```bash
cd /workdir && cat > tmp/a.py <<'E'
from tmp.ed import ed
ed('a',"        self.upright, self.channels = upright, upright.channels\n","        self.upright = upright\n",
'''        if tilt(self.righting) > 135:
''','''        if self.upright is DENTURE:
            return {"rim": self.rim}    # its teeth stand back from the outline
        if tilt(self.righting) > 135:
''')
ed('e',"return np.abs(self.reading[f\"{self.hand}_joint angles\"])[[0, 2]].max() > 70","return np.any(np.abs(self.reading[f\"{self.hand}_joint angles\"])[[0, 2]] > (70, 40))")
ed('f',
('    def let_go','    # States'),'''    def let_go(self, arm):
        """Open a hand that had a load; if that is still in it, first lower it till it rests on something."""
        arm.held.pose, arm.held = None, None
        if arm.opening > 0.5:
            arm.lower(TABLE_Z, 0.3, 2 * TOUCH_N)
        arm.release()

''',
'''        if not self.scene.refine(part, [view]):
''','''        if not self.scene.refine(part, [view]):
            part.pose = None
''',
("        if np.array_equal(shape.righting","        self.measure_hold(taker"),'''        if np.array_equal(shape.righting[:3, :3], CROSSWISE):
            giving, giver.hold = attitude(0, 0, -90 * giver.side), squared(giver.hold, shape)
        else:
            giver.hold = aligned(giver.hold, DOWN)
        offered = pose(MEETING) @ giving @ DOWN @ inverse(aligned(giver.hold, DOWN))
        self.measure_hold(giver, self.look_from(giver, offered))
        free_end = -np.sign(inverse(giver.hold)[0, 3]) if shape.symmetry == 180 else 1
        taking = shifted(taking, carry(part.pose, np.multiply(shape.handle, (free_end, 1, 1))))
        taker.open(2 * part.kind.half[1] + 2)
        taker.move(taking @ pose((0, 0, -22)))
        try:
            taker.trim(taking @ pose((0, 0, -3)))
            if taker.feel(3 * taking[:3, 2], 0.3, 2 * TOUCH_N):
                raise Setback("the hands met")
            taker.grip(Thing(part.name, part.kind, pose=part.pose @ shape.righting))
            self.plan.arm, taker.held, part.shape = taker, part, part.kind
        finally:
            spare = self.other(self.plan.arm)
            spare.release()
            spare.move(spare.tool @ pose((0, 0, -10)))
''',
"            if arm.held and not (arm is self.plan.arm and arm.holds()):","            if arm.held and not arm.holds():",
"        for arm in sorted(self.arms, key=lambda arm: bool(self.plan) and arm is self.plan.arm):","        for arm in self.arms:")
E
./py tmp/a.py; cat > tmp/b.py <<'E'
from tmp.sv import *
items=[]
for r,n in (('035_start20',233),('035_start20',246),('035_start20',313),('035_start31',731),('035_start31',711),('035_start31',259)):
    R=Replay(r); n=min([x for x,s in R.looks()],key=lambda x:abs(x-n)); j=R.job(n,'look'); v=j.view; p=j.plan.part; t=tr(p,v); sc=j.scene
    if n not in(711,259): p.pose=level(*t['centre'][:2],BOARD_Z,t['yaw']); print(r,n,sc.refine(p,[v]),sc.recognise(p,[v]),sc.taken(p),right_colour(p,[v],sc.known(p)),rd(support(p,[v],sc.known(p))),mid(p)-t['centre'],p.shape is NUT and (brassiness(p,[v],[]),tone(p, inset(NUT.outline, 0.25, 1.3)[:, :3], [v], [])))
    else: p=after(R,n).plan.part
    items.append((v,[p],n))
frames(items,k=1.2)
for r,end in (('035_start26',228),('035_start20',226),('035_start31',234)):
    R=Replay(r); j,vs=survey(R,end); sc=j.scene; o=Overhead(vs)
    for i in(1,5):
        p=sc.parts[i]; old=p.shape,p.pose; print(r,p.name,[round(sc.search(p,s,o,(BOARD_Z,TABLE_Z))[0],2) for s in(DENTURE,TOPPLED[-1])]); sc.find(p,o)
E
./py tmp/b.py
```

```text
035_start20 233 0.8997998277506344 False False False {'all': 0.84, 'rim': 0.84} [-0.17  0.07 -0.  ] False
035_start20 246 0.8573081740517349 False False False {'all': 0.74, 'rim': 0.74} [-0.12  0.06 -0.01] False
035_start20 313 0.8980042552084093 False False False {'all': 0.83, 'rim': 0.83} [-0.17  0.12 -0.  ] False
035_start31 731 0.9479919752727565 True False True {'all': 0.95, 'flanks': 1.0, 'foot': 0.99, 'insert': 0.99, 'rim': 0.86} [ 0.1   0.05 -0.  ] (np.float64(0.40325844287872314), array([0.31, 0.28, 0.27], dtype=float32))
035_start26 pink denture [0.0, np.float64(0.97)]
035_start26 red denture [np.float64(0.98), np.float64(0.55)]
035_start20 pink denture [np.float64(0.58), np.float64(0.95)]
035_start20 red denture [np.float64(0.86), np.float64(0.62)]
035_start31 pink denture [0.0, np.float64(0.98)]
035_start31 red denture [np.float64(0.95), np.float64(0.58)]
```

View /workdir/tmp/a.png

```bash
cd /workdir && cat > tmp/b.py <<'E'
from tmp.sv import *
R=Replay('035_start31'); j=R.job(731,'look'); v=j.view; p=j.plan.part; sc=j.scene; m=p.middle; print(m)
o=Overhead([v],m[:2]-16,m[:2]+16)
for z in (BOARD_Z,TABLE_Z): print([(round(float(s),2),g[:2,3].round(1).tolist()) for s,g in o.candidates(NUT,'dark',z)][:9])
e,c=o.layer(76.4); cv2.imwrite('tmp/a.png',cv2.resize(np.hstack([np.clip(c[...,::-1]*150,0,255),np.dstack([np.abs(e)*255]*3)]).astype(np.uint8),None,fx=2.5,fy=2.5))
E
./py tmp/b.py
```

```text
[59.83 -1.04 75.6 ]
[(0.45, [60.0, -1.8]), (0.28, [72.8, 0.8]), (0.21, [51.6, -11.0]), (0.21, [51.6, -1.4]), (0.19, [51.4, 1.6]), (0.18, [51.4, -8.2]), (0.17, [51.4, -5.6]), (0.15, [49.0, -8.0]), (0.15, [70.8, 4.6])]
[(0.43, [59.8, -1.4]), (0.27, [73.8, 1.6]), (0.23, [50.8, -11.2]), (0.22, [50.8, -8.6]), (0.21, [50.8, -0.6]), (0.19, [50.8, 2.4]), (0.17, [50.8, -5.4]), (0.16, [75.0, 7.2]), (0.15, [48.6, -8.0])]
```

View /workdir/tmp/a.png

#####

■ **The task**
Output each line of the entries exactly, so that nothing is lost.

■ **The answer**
```bash
cd /workdir && cat > tmp/a.py <<'E'
from tmp.ed import ed
ed('a',"        self.upright, self.channels = upright, upright.channels\n","        self.upright = upright\n",
'''        if tilt(self.righting) > 135:
''','''        if self.upright is DENTURE:
            return {"rim": self.rim}    # its teeth stand back from the outline
        if tilt(self.righting) > 135:
''')
ed('e',"return np.abs(self.reading[f\"{self.hand}_joint angles\"])[[0, 2]].max() > 70","return np.any(np.abs(self.reading[f\"{self.hand}_joint angles\"])[[0, 2]] > (70, 40))")
ed('f',
('    def let_go','    # States'),'''    def let_go(self, arm):
        """Open a hand that had a load; if that is still in it, first lower it till it rests on something."""
        arm.held.pose, arm.held = None, None
        if arm.opening > 0.5:
            arm.lower(TABLE_Z, 0.3, 2 * TOUCH_N)
        arm.release()

''',
'''        if not self.scene.refine(part, [view]):
''','''        if not self.scene.refine(part, [view]):
            part.pose = None
''',
("        if np.array_equal(shape.righting","        self.measure_hold(taker"),'''        if np.array_equal(shape.righting[:3, :3], CROSSWISE):
            giving, giver.hold = attitude(0, 0, -90 * giver.side), squared(giver.hold, shape)
        else:
            giver.hold = aligned(giver.hold, DOWN)
        offered = pose(MEETING) @ giving @ DOWN @ inverse(aligned(giver.hold, DOWN))
        self.measure_hold(giver, self.look_from(giver, offered))
        free_end = -np.sign(inverse(giver.hold)[0, 3]) if shape.symmetry == 180 else 1
        taking = shifted(taking, carry(part.pose, np.multiply(shape.handle, (free_end, 1, 1))))
        taker.open(2 * part.kind.half[1] + 2)
        taker.move(taking @ pose((0, 0, -22)))
        try:
            taker.trim(taking @ pose((0, 0, -3)))
            if taker.feel(3 * taking[:3, 2], 0.3, 2 * TOUCH_N):
                raise Setback("the hands met")
            taker.grip(Thing(part.name, part.kind, pose=part.pose @ shape.righting))
            self.plan.arm, taker.held, part.shape = taker, part, part.kind
        finally:
            spare = self.other(self.plan.arm)
            spare.release()
            spare.move(spare.tool @ pose((0, 0, -10)))
''',
"            if arm.held and not (arm is self.plan.arm and arm.holds()):","            if arm.held and not arm.holds():",
"        for arm in sorted(self.arms, key=lambda arm: bool(self.plan) and arm is self.plan.arm):","        for arm in self.arms:")
E
./py tmp/a.py; cat > tmp/b.py <<'E'
from tmp.sv import *
items=[]
for r,n in (('035_start20',233),('035_start20',246),('035_start20',313),('035_start31',731),('035_start31',711),('035_start31',259)):
    R=Replay(r); n=min([x for x,s in R.looks()],key=lambda x:abs(x-n)); j=R.job(n,'look'); v=j.view; p=j.plan.part; t=tr(p,v); sc=j.scene
    if n not in(711,259): p.pose=level(*t['centre'][:2],BOARD_Z,t['yaw']); print(r,n,sc.refine(p,[v]),sc.recognise(p,[v]),sc.taken(p),right_colour(p,[v],sc.known(p)),rd(support(p,[v],sc.known(p))),mid(p)-t['centre'],p.shape is NUT and (brassiness(p,[v],[]),tone(p, inset(NUT.outline, 0.25, 1.3)[:, :3], [v], [])))
    else: p=after(R,n).plan.part
    items.append((v,[p],n))
frames(items,k=1.2)
for r,end in (('035_start26',228),('035_start20',226),('035_start31',234)):
    R=Replay(r); j,vs=survey(R,end); sc=j.scene; o=Overhead(vs)
    for i in(1,5):
        p=sc.parts[i]; old=p.shape,p.pose; print(r,p.name,[round(sc.search(p,s,o,(BOARD_Z,TABLE_Z))[0],2) for s in(DENTURE,TOPPLED[-1])]); sc.find(p,o)
E
./py tmp/b.py
```

```text
035_start20 233 0.8997998277506344 False False False {'all': 0.84, 'rim': 0.84} [-0.17  0.07 -0.  ] False
035_start20 246 0.8573081740517349 False False False {'all': 0.74, 'rim': 0.74} [-0.12  0.06 -0.01] False
035_start20 313 0.8980042552084093 False False False {'all': 0.83, 'rim': 0.83} [-0.17  0.12 -0.  ] False
035_start31 731 0.9479919752727565 True False True {'all': 0.95, 'flanks': 1.0, 'foot': 0.99, 'insert': 0.99, 'rim': 0.86} [ 0.1   0.05 -0.  ] (np.float64(0.40325844287872314), array([0.31, 0.28, 0.27], dtype=float32))
035_start26 pink denture [0.0, np.float64(0.97)]
035_start26 red denture [np.float64(0.98), np.float64(0.55)]
035_start20 pink denture [np.float64(0.58), np.float64(0.95)]
035_start20 red denture [np.float64(0.86), np.float64(0.62)]
035_start31 pink denture [0.0, np.float64(0.98)]
035_start31 red denture [np.float64(0.95), np.float64(0.58)]
```

View /workdir/tmp/a.png

```bash
cd /workdir && cat > tmp/b.py <<'E'
from tmp.sv import *
R=Replay('035_start31'); j=R.job(731,'look'); v=j.view; p=j.plan.part; sc=j.scene; m=p.middle; print(m)
o=Overhead([v],m[:2]-16,m[:2]+16)
for z in (BOARD_Z,TABLE_Z): print([(round(float(s),2),g[:2,3].round(1).tolist()) for s,g in o.candidates(NUT,'dark',z)][:9])
e,c=o.layer(76.4); cv2.imwrite('tmp/a.png',cv2.resize(np.hstack([np.clip(c[...,::-1]*150,0,255),np.dstack([np.abs(e)*255]*3)]).astype(np.uint8),None,fx=2.5,fy=2.5))
E
./py tmp/b.py
```

```text
[59.83 -1.04 75.6 ]
[(0.45, [60.0, -1.8]), (0.28, [72.8, 0.8]), (0.21, [51.6, -11.0]), (0.21, [51.6, -1.4]), (0.19, [51.4, 1.6]), (0.18, [51.4, -8.2]), (0.17, [51.4, -5.6]), (0.15, [49.0, -8.0]), (0.15, [70.8, 4.6])]
[(0.43, [59.8, -1.4]), (0.27, [73.8, 1.6]), (0.23, [50.8, -11.2]), (0.22, [50.8, -8.6]), (0.21, [50.8, -0.6]), (0.19, [50.8, 2.4]), (0.17, [50.8, -5.4]), (0.16, [75.0, 7.2]), (0.15, [48.6, -8.0])]
```

View /workdir/tmp/a.png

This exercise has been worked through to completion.